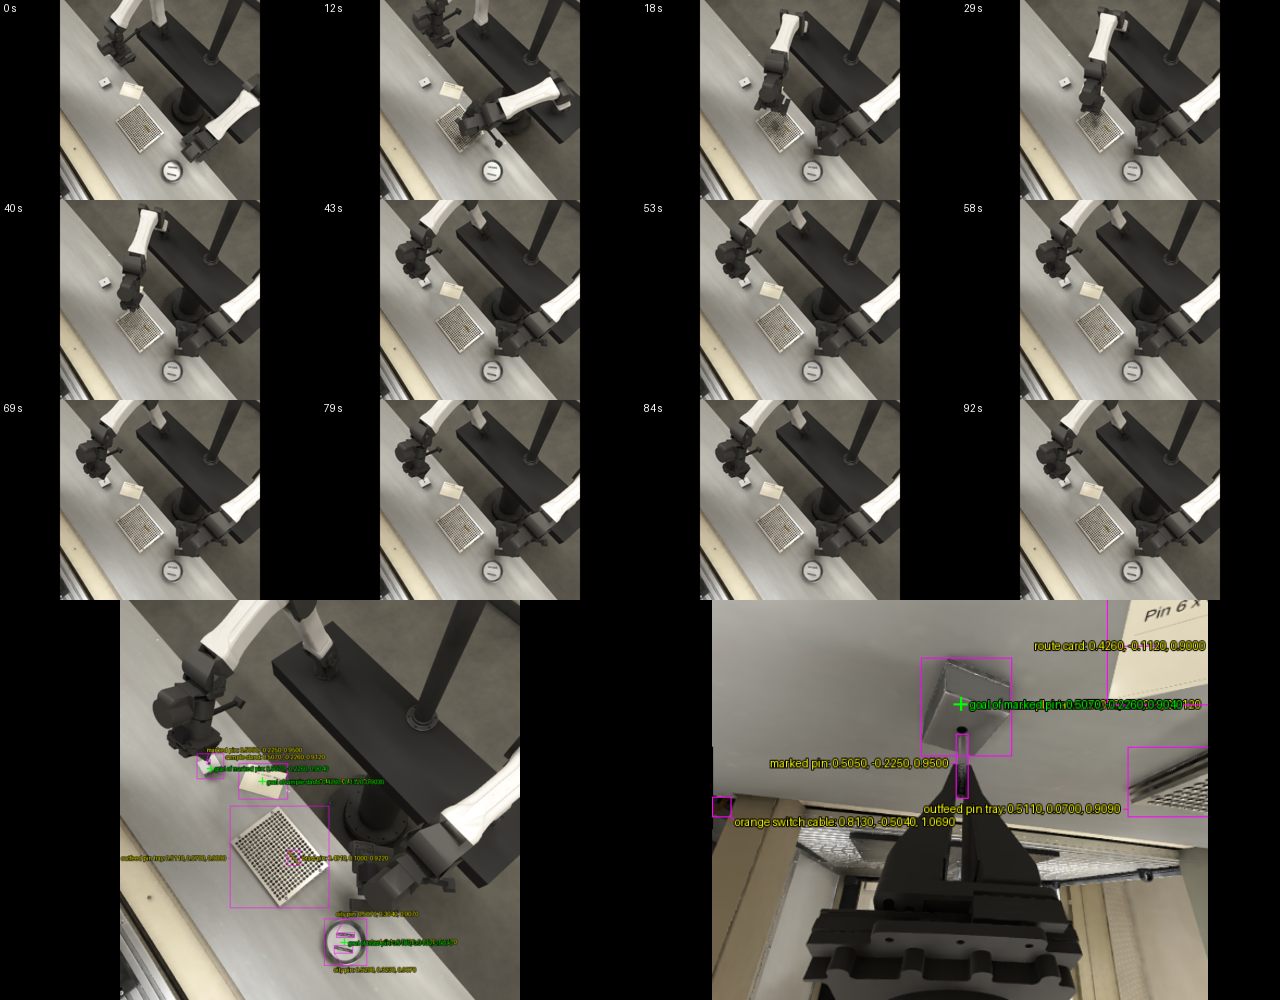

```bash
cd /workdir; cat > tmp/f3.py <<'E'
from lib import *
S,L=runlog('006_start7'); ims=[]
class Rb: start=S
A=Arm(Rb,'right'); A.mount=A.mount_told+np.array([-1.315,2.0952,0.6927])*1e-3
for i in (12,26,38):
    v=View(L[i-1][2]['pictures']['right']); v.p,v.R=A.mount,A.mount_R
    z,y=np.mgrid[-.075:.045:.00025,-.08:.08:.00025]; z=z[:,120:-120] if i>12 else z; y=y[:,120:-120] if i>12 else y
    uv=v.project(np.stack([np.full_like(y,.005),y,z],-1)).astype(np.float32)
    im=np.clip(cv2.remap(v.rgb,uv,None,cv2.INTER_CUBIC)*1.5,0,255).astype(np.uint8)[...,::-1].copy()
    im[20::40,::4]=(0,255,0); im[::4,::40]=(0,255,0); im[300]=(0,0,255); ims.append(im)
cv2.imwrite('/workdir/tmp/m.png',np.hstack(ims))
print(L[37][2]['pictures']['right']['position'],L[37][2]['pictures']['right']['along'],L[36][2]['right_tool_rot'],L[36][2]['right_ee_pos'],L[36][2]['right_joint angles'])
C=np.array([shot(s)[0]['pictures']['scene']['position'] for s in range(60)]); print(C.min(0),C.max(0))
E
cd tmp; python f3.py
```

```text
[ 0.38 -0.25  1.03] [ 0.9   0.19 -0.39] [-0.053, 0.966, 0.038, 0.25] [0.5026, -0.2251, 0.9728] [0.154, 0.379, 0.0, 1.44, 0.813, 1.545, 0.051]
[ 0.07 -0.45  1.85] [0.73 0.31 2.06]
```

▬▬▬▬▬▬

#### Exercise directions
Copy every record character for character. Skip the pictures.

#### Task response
```bash
cd /workdir; cat > tmp/f3.py <<'E'
from lib import *
S,L=runlog('006_start7'); ims=[]
class Rb: start=S
A=Arm(Rb,'right'); A.mount=A.mount_told+np.array([-1.315,2.0952,0.6927])*1e-3
for i in (12,26,38):
    v=View(L[i-1][2]['pictures']['right']); v.p,v.R=A.mount,A.mount_R
    z,y=np.mgrid[-.075:.045:.00025,-.08:.08:.00025]; z=z[:,120:-120] if i>12 else z; y=y[:,120:-120] if i>12 else y
    uv=v.project(np.stack([np.full_like(y,.005),y,z],-1)).astype(np.float32)
    im=np.clip(cv2.remap(v.rgb,uv,None,cv2.INTER_CUBIC)*1.5,0,255).astype(np.uint8)[...,::-1].copy()
    im[20::40,::4]=(0,255,0); im[::4,::40]=(0,255,0); im[300]=(0,0,255); ims.append(im)
cv2.imwrite('/workdir/tmp/m.png',np.hstack(ims))
print(L[37][2]['pictures']['right']['position'],L[37][2]['pictures']['right']['along'],L[36][2]['right_tool_rot'],L[36][2]['right_ee_pos'],L[36][2]['right_joint angles'])
C=np.array([shot(s)[0]['pictures']['scene']['position'] for s in range(60)]); print(C.min(0),C.max(0))
E
cd tmp; python f3.py
```

```text
[ 0.38 -0.25  1.03] [ 0.9   0.19 -0.39] [-0.053, 0.966, 0.038, 0.25] [0.5026, -0.2251, 0.9728] [0.154, 0.379, 0.0, 1.44, 0.813, 1.545, 0.051]
[ 0.07 -0.45  1.85] [0.73 0.31 2.06]
```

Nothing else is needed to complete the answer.